To The Last Man - Page 2/204

So I come back to the main point of this foreword, in which I am trying to tell why and how I came to write the story of a feud notorious in Arizona as the Pleasant Valley War.

Some years ago Mr. Harry Adams, a cattleman of Vermajo Park, New Mexico, told me he had been in the Tonto Basin of Arizona and thought I might find interesting material there concerning this Pleasant Valley War. His version of the war between cattlemen and sheepmen certainly determined me to look over the ground. My old guide, Al Doyle of Flagstaff, had led me over half of Arizona, but never down into that wonderful wild and rugged basin between the Mogollon Mesa and the Mazatzal Mountains. Doyle had long lived on the frontier and his version of the Pleasant Valley War differed markedly from that of Mr. Adams. I asked other old timers about it, and their remarks further excited my curiosity.

Once down there, Doyle and I found the wildest, most rugged, roughest, and most remarkable country either of us had visited; and the few inhabitants were like the country. I went in ostensibly to hunt bear and lion and turkey, but what I really was hunting for was the story of that Pleasant Valley War. I engaged the services of a bear hunter who had three strapping sons as reserved and strange and aloof as he was. No wheel tracks of any kind had ever come within miles of their cabin. I spent two wonderful months hunting game and reveling in the beauty and grandeur of that Rim Rock country, but I came out knowing no more about the Pleasant Valley War. These Texans and their few neighbors, likewise from Texas, did not talk. But all I saw and felt only inspired me the more. This trip was in the fall of 1918.

The next year I went again with the best horses, outfit, and men the Doyles could provide. And this time I did not ask any questions. But I rode horses--some of them too wild for me--and packed a rifle many a hundred miles, riding sometimes thirty and forty miles a day, and I climbed in and out of the deep canyons, desperately staying at the heels of one of those long-legged Texans. I learned the life of those backwoodsmen, but I did not get the story of the Pleasant Valley War. I had, however, won the friendship of that hardy people.

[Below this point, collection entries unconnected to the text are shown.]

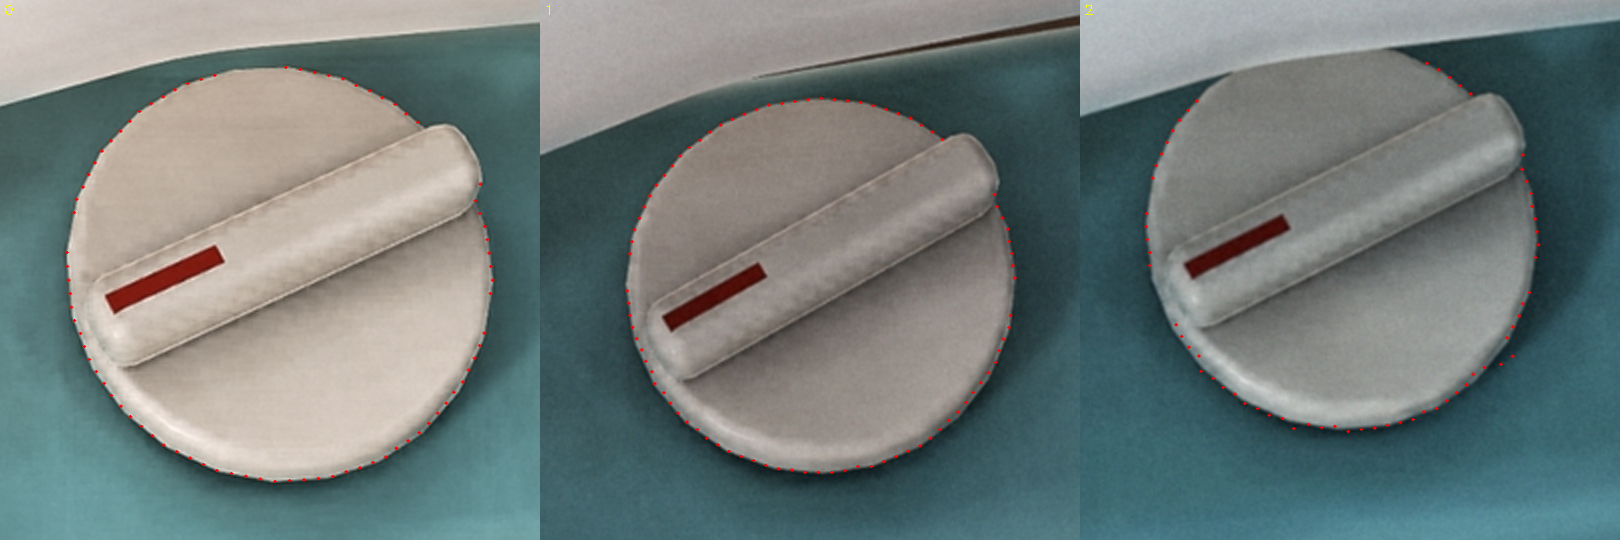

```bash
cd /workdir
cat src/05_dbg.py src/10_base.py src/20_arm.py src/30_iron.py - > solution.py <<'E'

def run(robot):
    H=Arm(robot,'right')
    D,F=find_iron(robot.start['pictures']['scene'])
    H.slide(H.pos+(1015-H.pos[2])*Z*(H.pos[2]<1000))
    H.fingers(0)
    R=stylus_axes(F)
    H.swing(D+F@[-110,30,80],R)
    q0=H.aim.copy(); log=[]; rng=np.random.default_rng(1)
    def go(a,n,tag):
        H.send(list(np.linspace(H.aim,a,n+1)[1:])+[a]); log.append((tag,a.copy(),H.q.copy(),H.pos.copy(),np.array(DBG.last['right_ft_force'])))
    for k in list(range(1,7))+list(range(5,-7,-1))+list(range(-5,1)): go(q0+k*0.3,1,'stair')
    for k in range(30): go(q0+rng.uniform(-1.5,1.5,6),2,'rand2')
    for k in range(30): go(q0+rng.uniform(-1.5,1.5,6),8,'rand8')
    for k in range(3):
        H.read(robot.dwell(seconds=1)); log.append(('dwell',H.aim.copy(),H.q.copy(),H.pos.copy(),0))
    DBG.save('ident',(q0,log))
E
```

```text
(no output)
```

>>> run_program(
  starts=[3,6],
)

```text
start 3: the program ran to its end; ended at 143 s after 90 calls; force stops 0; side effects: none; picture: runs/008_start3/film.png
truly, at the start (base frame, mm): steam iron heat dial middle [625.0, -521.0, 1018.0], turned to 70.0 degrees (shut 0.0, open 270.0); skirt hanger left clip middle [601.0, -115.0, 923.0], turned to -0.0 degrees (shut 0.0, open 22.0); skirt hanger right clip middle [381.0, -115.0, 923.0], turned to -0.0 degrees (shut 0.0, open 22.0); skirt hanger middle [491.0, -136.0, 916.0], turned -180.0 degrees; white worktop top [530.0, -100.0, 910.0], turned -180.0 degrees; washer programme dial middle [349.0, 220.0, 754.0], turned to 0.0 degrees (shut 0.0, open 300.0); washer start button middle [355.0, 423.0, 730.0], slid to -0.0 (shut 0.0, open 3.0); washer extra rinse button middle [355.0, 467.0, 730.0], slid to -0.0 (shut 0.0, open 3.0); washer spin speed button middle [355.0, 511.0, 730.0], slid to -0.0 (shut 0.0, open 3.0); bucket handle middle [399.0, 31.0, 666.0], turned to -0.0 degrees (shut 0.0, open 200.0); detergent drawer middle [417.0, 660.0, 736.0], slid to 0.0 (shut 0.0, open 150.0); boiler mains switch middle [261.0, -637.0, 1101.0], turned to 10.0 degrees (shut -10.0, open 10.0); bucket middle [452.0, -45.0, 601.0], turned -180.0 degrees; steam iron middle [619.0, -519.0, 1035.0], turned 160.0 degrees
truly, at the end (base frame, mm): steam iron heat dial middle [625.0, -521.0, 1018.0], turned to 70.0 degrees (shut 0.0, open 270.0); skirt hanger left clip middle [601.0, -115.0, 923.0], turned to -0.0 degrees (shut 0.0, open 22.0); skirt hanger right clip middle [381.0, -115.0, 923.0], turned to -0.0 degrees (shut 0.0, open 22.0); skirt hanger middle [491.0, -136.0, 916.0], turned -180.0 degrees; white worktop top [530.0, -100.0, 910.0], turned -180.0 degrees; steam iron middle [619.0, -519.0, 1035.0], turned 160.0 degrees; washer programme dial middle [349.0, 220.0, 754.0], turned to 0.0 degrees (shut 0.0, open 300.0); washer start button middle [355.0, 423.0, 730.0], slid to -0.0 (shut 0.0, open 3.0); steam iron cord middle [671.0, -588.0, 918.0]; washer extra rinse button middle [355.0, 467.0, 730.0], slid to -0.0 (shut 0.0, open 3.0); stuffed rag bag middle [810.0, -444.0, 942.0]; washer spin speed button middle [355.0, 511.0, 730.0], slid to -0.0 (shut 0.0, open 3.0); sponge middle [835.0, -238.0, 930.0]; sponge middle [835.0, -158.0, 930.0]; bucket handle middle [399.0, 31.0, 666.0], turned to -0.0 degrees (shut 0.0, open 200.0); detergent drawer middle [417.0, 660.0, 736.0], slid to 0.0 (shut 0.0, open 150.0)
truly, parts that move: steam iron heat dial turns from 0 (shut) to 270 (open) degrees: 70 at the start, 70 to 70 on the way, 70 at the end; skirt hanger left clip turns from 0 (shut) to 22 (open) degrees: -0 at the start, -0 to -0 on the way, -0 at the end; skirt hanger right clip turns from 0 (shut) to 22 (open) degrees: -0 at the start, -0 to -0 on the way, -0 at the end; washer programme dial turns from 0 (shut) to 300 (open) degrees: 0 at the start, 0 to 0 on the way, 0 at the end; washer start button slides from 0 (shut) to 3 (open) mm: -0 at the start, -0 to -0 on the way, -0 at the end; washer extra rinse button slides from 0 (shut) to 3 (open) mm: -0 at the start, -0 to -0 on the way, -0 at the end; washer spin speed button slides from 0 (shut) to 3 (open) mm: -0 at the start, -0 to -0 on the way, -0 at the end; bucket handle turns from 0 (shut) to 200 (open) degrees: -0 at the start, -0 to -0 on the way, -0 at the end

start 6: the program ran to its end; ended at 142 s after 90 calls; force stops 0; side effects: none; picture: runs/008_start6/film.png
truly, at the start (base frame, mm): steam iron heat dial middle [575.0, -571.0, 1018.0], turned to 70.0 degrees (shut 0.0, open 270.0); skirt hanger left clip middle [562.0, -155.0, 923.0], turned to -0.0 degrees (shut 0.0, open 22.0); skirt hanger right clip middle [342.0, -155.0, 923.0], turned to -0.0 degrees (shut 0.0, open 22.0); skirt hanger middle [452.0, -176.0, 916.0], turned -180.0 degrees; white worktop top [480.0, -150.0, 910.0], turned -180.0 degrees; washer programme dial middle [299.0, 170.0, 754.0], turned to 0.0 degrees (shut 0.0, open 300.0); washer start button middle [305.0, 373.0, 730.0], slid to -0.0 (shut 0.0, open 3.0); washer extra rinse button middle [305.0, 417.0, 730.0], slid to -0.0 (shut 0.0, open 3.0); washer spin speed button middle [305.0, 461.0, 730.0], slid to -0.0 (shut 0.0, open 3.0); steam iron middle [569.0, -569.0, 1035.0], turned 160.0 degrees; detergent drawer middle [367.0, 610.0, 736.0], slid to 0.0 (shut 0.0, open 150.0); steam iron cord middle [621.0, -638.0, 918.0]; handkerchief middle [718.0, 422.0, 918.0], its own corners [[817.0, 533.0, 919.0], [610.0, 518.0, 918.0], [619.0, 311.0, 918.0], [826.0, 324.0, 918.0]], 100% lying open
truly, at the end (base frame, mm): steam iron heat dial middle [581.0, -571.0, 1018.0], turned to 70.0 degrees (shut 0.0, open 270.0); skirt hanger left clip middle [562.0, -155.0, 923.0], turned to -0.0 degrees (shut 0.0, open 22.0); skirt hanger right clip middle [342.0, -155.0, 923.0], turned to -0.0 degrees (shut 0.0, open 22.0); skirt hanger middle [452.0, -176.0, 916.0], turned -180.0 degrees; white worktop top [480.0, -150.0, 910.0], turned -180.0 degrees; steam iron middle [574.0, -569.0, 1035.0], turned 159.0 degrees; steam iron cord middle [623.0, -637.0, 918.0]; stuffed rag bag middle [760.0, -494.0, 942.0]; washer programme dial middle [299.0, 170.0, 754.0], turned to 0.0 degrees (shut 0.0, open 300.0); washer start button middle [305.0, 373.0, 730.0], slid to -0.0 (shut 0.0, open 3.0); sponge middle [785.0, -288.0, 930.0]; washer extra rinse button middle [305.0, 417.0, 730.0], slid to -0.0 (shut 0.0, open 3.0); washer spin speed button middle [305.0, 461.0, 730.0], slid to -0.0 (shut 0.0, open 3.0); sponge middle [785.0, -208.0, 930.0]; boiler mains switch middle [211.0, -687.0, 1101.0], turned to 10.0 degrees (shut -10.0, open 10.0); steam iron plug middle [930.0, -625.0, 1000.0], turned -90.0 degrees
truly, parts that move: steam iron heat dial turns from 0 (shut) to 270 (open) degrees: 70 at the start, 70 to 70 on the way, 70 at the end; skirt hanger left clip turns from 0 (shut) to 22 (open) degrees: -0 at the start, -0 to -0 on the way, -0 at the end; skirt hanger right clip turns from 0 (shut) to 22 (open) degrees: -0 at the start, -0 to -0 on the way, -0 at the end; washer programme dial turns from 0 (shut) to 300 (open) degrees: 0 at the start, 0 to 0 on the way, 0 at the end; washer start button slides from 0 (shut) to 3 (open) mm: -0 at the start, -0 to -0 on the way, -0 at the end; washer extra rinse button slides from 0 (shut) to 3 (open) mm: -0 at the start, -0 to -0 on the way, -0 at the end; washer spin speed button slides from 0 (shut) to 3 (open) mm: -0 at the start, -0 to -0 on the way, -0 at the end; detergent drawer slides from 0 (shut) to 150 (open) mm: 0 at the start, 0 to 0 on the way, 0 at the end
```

In 1920 I went back with a still larger outfit, equipped to stay as long as I liked. And this time, without my asking it, different natives of the Tonto came to tell me about the Pleasant Valley War. No two of them agreed on anything concerning it, except that only one of the active participants survived the fighting. Whence comes my title, TO THE LAST MAN. Thus I was swamped in a mass of material out of which I could only flounder to my own conclusion. Some of the stories told me are singularly tempting to a novelist. But, though I believe them myself, I cannot risk their improbability to those who have no idea of the wildness of wild men at a wild time. There really was a terrible and bloody feud, perhaps the most deadly and least known in all the annals of the West. I saw the ground, the cabins, the graves, all so darkly suggestive of what must have happened.